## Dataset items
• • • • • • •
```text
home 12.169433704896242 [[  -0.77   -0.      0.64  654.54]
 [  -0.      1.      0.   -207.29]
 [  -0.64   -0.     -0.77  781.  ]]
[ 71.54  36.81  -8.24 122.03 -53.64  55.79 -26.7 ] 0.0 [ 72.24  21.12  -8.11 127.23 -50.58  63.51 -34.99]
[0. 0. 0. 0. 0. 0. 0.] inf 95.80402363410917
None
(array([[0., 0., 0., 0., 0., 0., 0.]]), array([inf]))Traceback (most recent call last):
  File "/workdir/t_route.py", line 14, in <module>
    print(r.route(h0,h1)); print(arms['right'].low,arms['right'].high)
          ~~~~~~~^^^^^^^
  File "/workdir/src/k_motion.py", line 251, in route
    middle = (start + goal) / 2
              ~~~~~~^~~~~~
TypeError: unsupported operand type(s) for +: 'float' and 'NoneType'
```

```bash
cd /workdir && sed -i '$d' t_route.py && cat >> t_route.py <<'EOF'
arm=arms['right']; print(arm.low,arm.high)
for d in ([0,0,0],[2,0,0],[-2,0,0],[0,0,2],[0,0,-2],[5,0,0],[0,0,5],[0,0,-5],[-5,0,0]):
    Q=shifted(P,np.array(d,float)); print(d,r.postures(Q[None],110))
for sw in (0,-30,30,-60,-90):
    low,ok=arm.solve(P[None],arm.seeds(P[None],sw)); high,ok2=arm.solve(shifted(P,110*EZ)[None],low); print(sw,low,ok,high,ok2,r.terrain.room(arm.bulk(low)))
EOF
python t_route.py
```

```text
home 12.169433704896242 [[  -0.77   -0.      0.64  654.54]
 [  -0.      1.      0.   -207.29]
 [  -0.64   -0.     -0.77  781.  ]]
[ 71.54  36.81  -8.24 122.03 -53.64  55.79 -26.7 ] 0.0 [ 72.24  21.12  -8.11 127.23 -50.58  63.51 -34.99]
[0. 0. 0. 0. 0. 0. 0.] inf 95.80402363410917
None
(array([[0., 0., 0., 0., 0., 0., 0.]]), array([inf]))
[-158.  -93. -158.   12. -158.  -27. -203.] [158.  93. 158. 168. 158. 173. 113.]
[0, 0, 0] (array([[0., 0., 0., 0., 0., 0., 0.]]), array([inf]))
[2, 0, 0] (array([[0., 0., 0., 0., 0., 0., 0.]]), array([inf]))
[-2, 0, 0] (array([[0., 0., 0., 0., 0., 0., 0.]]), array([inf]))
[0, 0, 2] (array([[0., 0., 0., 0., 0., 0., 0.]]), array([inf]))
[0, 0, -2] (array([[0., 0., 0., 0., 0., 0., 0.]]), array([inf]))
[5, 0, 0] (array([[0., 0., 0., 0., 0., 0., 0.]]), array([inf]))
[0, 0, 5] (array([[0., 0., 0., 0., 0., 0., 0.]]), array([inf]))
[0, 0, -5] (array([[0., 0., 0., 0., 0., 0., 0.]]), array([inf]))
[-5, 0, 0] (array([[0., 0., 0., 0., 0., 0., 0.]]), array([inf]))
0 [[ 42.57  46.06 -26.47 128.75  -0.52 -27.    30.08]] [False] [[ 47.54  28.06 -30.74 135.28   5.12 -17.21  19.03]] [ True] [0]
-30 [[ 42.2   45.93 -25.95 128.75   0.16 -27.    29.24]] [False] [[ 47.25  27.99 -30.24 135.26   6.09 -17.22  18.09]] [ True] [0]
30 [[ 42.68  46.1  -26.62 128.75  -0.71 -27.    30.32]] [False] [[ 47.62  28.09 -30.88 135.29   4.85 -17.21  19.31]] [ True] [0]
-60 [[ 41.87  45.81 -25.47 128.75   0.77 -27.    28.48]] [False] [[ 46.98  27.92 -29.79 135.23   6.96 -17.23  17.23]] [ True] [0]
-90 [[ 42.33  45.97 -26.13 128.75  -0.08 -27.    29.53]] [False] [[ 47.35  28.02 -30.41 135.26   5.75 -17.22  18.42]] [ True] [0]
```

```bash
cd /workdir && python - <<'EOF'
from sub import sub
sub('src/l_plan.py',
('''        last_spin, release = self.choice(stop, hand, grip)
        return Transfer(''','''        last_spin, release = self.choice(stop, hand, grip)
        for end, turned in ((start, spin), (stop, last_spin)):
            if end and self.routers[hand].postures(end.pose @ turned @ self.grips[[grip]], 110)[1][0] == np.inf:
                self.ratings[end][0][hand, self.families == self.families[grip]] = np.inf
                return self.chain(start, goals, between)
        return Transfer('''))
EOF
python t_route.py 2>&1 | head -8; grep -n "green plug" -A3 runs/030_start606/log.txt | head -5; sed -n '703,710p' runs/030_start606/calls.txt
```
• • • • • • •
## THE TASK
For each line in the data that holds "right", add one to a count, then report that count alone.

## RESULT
2